DESIGNING ARTIFICIAL METHANOL-UTILIZING PATHWAYS
Native methylotrophs refer to organisms that naturally harbor endogenous methanol assimilation pathways (18). In contrast, synthetic methylotrophy describes the engineering of non-methylotrophic hosts, with heterologous methanol utilization pathways to confer the ability to metabolize methanol. Although the introduction of native methanol assimilation pathways into non-methylotrophic microorganisms represents a foundational step in synthetic methylotrophy, their limited efficiency and poor methanol assimilation capacity remain major bottlenecks, particularly for industrial-scale bioproduction (46). To address this issue, the rational design and construction of artificial methanol-assimilation pathways have emerged as a promising approach for achieving more efficient methanol assimilation (47–50). Key design principles for artificial pathways include the following: (i) minimizing the number of enzymatic steps; (ii) ensuring orthogonality to native metabolic routes to avoid central metabolic reactions interference; (iii) establishing favorable thermodynamic driving forces; (iv) enabling rapid detoxification of toxic intermediates (e.g., formaldehyde and formate); and (v) facilitating seamless connection to central metabolic networks (46, 51, 52). One representative example is the engineering of formolase (FLS), an enzyme that catalyzes the trimerization of formaldehyde into dihydroxyacetone. Using Rosetta Design and Foldit modeling, the catalytic activity of FLS was enhanced by nearly 100-fold, laying the foundation for channeling methanol-derived carbon toward dihydroxyacetone phosphate (DHAP), a key intermediate in central metabolism (Fig. 3A) (47).

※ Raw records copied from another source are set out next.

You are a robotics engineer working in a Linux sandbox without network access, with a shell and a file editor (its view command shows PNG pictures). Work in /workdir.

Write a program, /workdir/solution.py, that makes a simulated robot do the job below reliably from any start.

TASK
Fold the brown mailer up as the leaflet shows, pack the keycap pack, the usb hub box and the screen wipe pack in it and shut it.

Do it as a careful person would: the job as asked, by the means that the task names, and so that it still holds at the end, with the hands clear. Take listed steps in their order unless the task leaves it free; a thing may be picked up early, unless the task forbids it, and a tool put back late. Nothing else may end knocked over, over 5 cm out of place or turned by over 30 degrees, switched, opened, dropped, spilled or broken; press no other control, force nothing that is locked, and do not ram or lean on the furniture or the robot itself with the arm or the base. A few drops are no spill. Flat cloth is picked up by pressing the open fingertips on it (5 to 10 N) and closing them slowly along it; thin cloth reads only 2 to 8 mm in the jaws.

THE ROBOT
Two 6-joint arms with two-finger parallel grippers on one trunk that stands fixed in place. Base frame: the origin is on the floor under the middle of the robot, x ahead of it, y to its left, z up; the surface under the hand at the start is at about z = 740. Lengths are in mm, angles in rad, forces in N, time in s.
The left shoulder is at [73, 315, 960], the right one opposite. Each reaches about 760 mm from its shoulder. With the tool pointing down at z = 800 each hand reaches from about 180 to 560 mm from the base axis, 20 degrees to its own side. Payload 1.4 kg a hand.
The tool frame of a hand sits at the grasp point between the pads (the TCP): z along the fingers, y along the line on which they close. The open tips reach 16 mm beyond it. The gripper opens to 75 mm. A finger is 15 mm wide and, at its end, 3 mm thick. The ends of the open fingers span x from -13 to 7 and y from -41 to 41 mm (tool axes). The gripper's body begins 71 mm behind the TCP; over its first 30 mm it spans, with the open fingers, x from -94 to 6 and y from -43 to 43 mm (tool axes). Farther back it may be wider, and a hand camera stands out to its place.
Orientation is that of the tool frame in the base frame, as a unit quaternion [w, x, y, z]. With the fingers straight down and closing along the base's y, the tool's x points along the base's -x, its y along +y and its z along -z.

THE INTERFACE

Overview of artificial methanol-utilizing pathways for methanol assimilations. (A) Schematic of the synthetic formolase pathway. (B) Schematic of the synthetic acetyl-CoA pathway. (C) Schematic of the synthetic methanol assimilation pathway. Solid arrows represent single-step reactions; dashed arrows indicate multi-step conversions. Abbreviations: ACE: acetyl-CoA synthase; ACDH: acetaldehyde dehydrogenase; FLS: formolase; DHAK: dihydroxyacetone kinase; GALS: glycolaldehyde synthase; ACPS: acetylphosphate synthase; PTA: phosphate acetyltransferase; MDH: methanol dehydrogenase; HAS: hexulose-6-phosphate synthase; PHI: hexulose phosphate isomerase; FPK: fructose-6-phosphate phosphoketolase; PTA: phosphotransacetylase; FALD: formaldehyde; DHA: dihydroxyacetone; DHAP: dihydroxyacetone-phosphate; GALD: glycolaldehyde; AcP: acetyl-phosphate; GALD: glycolaldehyde; H6P: hexose-6-phosphate; F6P: fructose 6-phosphate; E4P: erythrose 4-phosphate.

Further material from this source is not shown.